The collars give the location of the wolves once every 12 hours. That information isn’t accessible to the public. Hayden said the wolves represent three packs and that each pack has a territory of about 265 square miles. It’s not clear how many wolves are in the packs.

The wolf collaring resulted in a federal lawsuit filed in January initially challenging the use of helicopters in a federal wilderness, where machines are generally banned. A ruling is pending on whether to prevent Idaho from using information from the collars to track and kill the wolves and other members of their packs.

“We want to prohibit the use of any of the data to further or advance Idaho’s wolf-killing program in the wilderness,” said Tim Preso, an attorney with Earthjustice.

The 3,700-square-mile mountainous and inaccessible River of No Return is generally considered a sanctuary from which young wolves disperse in search of new territory. Idaho officials have previously targeted that population.

In January 2014, Earthjustice asked a federal judge to stop a state-hired hunter from using the Forest Service’s backcountry airstrips to reach and kill wolves in the wilderness.

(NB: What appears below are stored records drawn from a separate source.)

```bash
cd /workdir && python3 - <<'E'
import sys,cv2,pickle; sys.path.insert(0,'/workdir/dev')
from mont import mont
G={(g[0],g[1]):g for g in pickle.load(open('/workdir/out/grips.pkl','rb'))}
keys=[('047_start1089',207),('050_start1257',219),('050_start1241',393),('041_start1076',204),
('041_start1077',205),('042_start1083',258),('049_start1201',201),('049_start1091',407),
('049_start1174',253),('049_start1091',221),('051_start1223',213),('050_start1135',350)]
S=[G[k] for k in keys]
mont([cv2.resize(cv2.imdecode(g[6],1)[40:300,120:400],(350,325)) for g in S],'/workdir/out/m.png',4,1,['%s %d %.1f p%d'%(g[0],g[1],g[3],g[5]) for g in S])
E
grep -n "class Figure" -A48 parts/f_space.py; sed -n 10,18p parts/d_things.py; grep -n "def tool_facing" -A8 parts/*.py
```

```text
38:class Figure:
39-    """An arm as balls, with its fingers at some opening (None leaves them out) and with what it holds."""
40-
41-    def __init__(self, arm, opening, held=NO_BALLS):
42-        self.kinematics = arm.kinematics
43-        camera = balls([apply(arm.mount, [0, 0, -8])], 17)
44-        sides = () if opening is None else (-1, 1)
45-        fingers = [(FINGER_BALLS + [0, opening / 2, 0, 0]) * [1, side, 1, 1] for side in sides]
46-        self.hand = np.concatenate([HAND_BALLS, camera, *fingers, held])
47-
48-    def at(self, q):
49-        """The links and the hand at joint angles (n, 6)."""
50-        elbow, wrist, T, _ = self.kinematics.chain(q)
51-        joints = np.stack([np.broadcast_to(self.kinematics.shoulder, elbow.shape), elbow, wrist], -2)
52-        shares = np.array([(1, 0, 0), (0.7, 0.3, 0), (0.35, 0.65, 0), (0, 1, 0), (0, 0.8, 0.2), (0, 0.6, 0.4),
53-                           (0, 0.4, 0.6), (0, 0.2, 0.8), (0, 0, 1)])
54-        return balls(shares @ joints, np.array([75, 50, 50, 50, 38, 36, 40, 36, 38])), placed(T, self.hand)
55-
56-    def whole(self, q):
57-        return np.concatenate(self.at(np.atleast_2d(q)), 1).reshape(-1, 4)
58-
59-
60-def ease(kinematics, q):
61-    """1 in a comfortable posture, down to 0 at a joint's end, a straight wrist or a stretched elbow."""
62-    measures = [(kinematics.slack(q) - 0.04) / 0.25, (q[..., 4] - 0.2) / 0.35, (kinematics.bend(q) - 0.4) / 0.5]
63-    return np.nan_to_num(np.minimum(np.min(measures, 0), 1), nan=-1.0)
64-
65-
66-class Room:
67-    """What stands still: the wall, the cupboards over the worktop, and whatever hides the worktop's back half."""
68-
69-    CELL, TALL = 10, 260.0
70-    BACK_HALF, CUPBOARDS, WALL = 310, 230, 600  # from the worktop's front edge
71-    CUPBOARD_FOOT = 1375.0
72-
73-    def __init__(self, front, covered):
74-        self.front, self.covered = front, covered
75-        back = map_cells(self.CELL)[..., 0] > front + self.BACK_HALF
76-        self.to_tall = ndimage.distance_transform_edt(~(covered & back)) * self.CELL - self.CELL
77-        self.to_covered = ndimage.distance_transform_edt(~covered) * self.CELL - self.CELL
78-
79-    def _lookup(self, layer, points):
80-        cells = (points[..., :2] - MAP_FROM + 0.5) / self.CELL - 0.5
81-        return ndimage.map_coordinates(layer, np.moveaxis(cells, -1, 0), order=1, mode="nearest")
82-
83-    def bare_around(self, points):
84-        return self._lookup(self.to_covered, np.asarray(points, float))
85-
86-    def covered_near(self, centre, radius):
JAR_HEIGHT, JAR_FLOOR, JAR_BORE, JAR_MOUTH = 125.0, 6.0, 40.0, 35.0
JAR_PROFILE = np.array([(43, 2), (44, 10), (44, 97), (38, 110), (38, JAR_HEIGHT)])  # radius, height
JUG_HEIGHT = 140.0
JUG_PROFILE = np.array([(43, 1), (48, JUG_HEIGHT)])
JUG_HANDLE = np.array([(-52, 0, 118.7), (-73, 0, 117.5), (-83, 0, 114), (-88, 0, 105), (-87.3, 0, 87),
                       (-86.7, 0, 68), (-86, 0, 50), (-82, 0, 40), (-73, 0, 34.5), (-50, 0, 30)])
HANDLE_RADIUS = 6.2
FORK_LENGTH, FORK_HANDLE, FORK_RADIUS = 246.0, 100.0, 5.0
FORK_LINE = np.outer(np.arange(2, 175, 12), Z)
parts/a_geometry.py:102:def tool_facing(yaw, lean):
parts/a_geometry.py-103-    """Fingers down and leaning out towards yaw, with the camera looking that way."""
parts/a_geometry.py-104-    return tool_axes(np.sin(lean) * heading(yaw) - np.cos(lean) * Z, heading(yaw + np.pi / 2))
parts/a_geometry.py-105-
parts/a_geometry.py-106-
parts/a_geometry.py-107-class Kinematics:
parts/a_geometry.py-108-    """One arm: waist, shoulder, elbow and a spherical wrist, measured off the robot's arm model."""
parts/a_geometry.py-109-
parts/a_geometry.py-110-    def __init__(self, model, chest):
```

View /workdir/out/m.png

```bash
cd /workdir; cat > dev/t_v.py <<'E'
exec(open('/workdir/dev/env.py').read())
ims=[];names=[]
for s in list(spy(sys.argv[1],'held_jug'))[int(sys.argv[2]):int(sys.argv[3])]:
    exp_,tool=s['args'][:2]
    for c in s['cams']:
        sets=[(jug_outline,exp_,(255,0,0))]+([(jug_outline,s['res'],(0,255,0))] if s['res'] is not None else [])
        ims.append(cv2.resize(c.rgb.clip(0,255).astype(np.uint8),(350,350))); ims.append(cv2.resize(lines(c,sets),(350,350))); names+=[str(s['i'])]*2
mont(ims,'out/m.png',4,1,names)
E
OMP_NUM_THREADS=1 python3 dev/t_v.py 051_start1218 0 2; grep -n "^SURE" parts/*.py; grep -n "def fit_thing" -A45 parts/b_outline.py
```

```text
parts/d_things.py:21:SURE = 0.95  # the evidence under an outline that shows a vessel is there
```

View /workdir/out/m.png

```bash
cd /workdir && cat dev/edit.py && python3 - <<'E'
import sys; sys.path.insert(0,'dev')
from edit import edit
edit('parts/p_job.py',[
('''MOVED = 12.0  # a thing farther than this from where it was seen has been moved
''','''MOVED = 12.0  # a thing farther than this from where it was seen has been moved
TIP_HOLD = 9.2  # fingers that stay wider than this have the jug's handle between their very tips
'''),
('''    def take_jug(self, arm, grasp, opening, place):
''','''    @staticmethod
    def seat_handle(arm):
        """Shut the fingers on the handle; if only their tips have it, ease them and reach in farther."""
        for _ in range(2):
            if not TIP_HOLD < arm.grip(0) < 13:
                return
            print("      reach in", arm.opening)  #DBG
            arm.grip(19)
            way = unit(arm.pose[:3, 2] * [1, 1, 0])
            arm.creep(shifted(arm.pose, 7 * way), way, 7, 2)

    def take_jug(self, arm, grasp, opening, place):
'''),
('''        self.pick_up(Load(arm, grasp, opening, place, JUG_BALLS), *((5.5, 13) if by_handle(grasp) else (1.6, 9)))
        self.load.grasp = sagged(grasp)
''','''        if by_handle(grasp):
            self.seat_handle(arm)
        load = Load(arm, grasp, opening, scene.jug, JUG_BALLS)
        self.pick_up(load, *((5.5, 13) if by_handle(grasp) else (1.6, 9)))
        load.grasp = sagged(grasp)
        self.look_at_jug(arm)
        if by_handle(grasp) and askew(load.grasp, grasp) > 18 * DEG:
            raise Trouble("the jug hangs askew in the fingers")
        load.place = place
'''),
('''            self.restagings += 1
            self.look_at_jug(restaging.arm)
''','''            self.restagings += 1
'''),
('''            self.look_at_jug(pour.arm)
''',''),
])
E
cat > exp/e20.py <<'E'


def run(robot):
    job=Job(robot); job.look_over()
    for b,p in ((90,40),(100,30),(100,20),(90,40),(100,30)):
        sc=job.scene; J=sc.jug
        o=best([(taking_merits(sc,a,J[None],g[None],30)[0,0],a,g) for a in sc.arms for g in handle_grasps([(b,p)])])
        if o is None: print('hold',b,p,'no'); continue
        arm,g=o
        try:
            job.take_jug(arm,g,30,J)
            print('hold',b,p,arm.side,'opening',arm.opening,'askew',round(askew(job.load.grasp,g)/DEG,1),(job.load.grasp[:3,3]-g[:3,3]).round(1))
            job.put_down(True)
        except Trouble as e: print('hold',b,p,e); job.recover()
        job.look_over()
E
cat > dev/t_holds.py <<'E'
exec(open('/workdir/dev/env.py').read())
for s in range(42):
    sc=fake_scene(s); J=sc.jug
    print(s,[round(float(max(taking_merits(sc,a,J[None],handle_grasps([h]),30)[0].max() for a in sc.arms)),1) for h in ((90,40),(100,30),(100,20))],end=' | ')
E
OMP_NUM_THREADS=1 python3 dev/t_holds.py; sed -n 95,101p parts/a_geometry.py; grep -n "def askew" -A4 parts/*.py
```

The judge rejected the request for a temporary restraining order, but state officials pulled out the hunter after he killed nine wolves.

State officials opted to not send a hunter into the wilderness last winter. Fish and Game spokesman Mike Keckler said Wednesday he wasn’t aware of any plans to send a hunter into the area this winter.

Hayden said that because of the accidental and random nature of the collaring of the wilderness wolves, and the small number of collared wolves, the only information being gleaned is anecdotal.

“It’s not very useful for management,” he said. “It’s providing us information on where the territory is for these three packs and how they use the wilderness. Since capture, they’ve been almost entirely in the wilderness.”

The lawsuit involving the wolf collars includes the much bigger aspect about helicopter use in a federal wilderness, which Preso said could set a precedent for other wilderness areas around the country when a ruling is made.

He said Idaho’s use of helicopters to collar the elk was the most extensive helicopter intrusion the Forest Service has ever authorized in a wilderness area.

He said his group is also concerned about altering wilderness predator-prey dynamics through human intervention by killing wolves.